Regrettably, it was not long before state legislators began to forget the costs of unregulated chemical storage and the lessons supposedly learned from the Elk River spill. The first round of rollbacks to the act came barely a year after its enactment, when numerous exemptions were added to remove thousands of ASTs from regulation. Further rollbacks came in 2019, including concessions to the fossil fuel industry removing certain tanks used in oil and gas development from regulation. West Virginia’s law remains susceptible to future rollbacks so long as legislators continue to prioritize industry interests over public safety.

Despite the vulnerability of its program, West Virginia still imposes more standards on ASTs than most states, and comprehensive federal regulations for ASTs storing products other than petroleum are largely nonexistent. The scope and effectiveness of AST regulations in the nine other states with regulatory programs – Delaware, Florida, Kansas, Massachusetts, Minnesota, New Jersey, New York, Pennsylvania, and South Dakota – vary significantly in the absence of standardized guidelines.

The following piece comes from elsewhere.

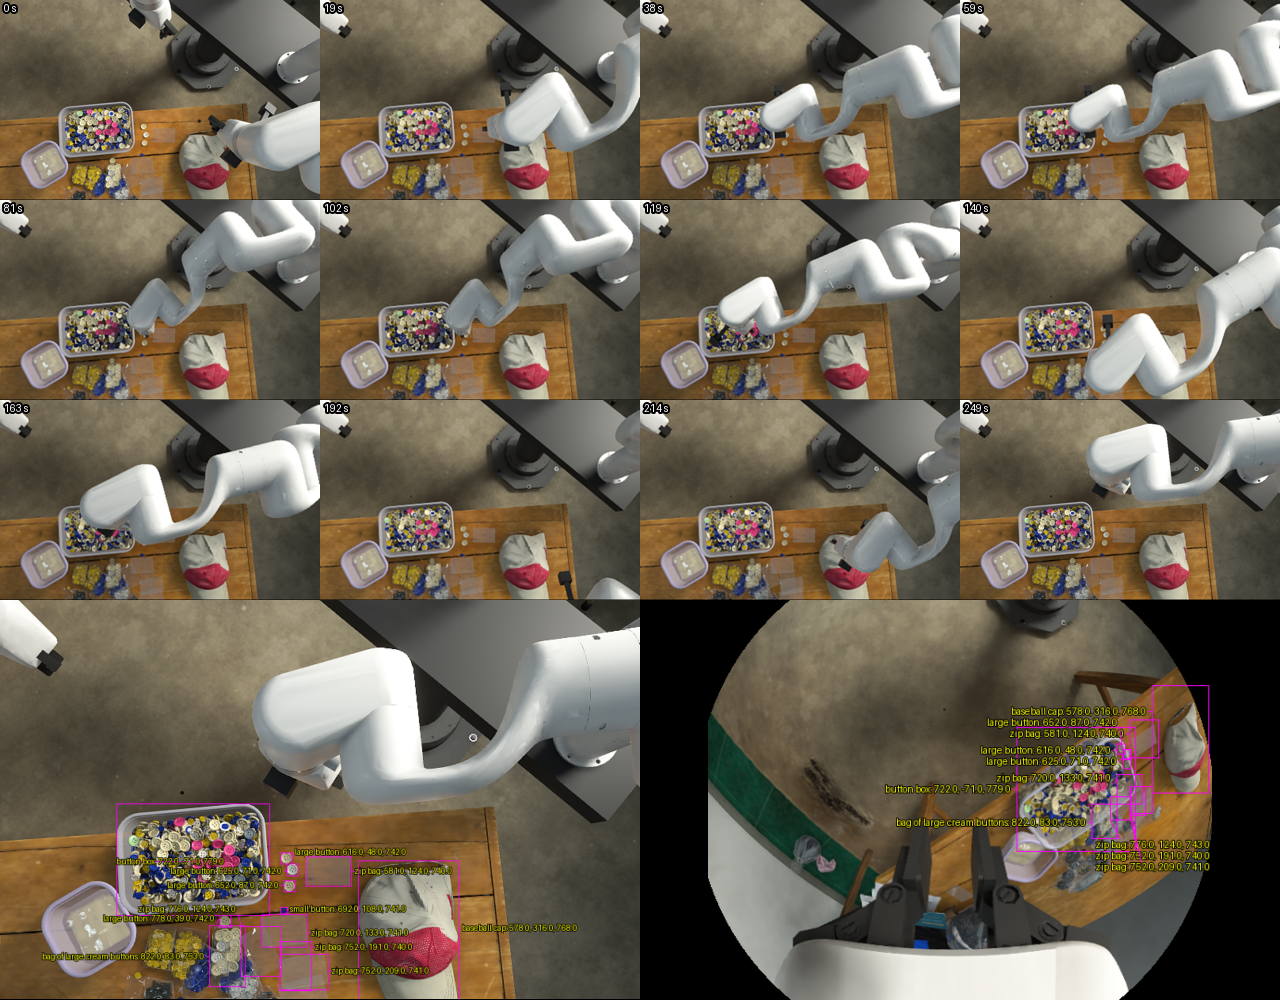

For example, New York imposes registration requirements, spill prevention standards, response planning measures, and public information requirements on tanks storing at least 185 gallons of a hazardous substance, while Pennsylvania and Delaware both impose similar regulations on tanks containing at least 250 gallons. In contrast, Massachusetts only regulates tanks with a capacity of at least 10,000 gallons and does not require tank operators to submit spill response plans, resulting in fewer tanks subject to less rigorous public protections.

Despite these variations, regulation still creates an avenue for states to prevent chemical disasters where federal rules are lacking. Choosing not to regulate leaves workers and community members blind to the dangers posed by ASTs and invites yet another disastrous spill or tank explosion.

The Biden administration and EPA have an opportunity to enact comprehensive AST regulations at the federal level and set baseline standards nationwide. Likewise, while a federal rule is pending, state regulators should follow the commonsense examples set by other jurisdictions and enact their own protections.

Virginia, for example, has considered proposals to enact AST regulations in the past without adopting them. The current legislature must finally act on these proposals to protect the state’s communities and natural environment.

Climate change, aging infrastructure, and insufficient regulatory oversight only increase the likelihood that a future AST spill will occur. Comprehensive regulation of aboveground chemical storage is long overdue nationwide, and it is needed now more than ever.